ROBBIE EVEN ENJOYED INFLATING THE BOAT. Usually he gave the foot pump two minutes of half-hearted kicks before giving up. That day, he didn’t even ask for help. The watercraft rose from a puddle of floppy PVC without a complaint from my son.

We put in near a sign that gave the fishing limits in Spanish, Chinese, and Hmong. Robin slipped off the dock while getting into the boat. He wailed as his shoes sank into the mud and the lake soaked up to his knees. But the instant he scrambled back into the boat, he looked at his legs, puzzled. Well. That’s weird. Getting so worked up about water.

We paddled out in the flat-bottomed dinghy, taking forever to go a hundred yards. He scoured the shore as he rowed. I should have known what he was looking for. Birds: the creatures that had kept all his mother’s demons at bay. He’d always been interested in them. But interest had turned to love, deep in his spine, as he trained on the print of her brain.

A sleek, gray form shot across our bow. He waved me to stop paddling. The first notes of distress in days tinged my son’s voice. Who is he, Dad? Who is he? I couldn’t see!

A resident so common even I knew its name. “Junco, I think.”

Dark-eyed or slate? He turned to me, sure I could tell him. I couldn’t. His mother spoke, up close to my ear. The robin is my favorite bird.

We rowed some more, the slowest form of transportation known to humankind. In deeper water, he lifted his paddle. Could you take over, Dad? I’m kind of preoccupied.

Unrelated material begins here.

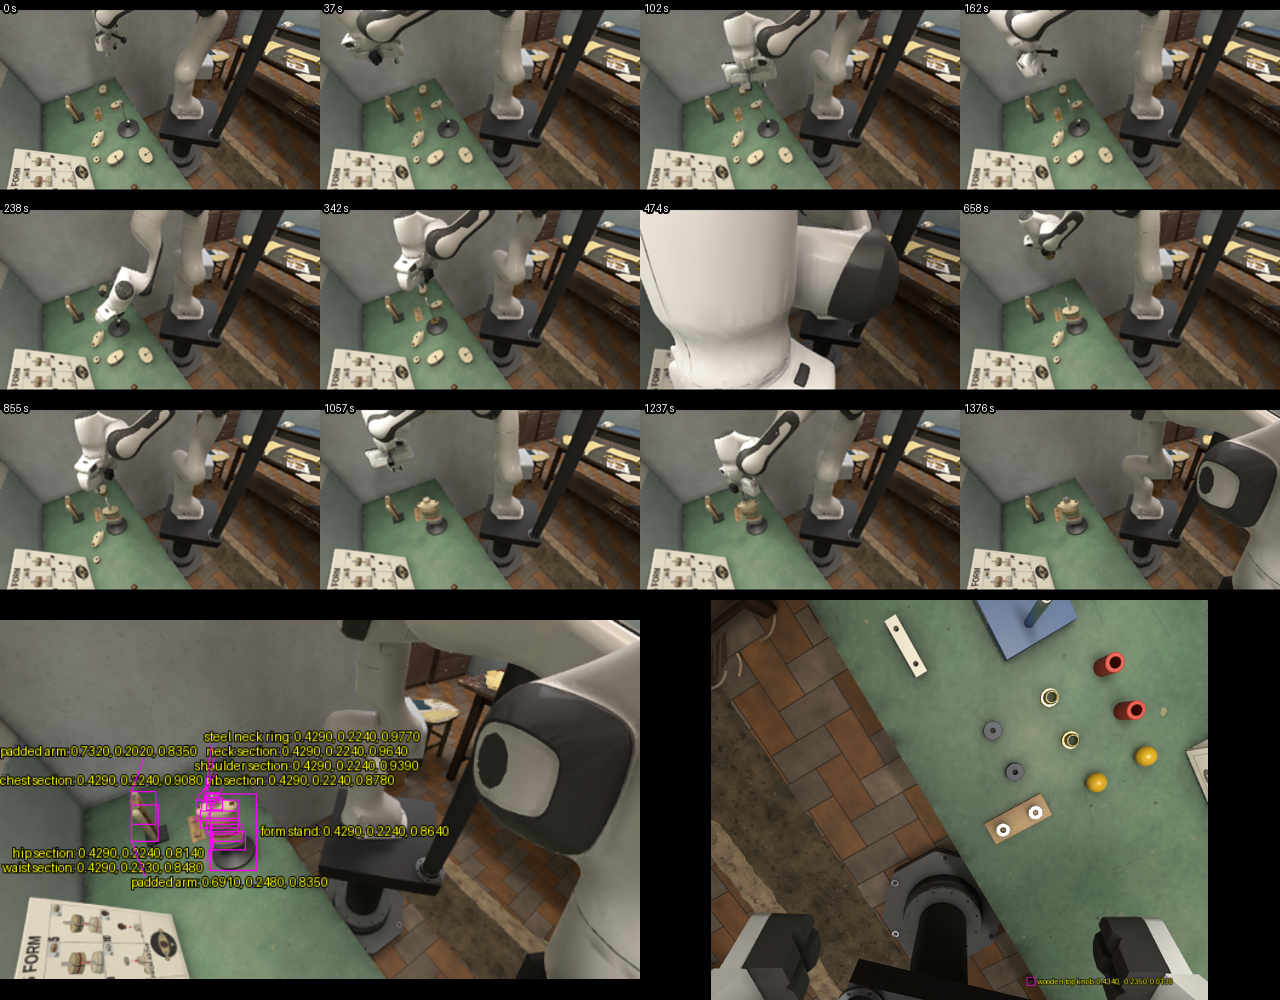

I worked from the stern, passing my paddle from side to side to keep us from spinning. A butterfly more staggering than any stained-glass window landed on Robin’s downy forearm where he rested it on the boat. Robin held his breath, letting the visitor stumble, fly, and land again on his face. It walked across his closed eyes before flying away.

Robbie lay back against the gunwales and appraised the sky. His eyes sought out all the thousands of points of light from our night in the Smokies, every one of them still up there but erased by the light of day. The two of us glided underneath invisible stars, crossing the placid lake in an inflatable boat.

I’d imagined we were alone. But the more I watched Robin, the more I joined the party. Flying things, swimming things, things skating across the lake’s surface. Things that branched over the shore and fed the water with rains of living tissue. Chatter from every compass point, like some avant-garde piece for a chorus of random radios. And one enormous life in the boat’s bow, a thing that was me but wasn’t. When he spoke, I startled so hard I almost capsized us.

Do you remember that day?

He’d left me far behind. “What day, Robbie?”

The day you two recorded your feelings?

I remembered it with weird precision. How Aly and I craved each other afterward. How we locked ourselves in our room. How she wouldn’t tell me the source of her ecstasy. How she’d called through the closed door to reassure our son that everything and everyone were so okay.

There was something funny about the two of you. You were both acting strange.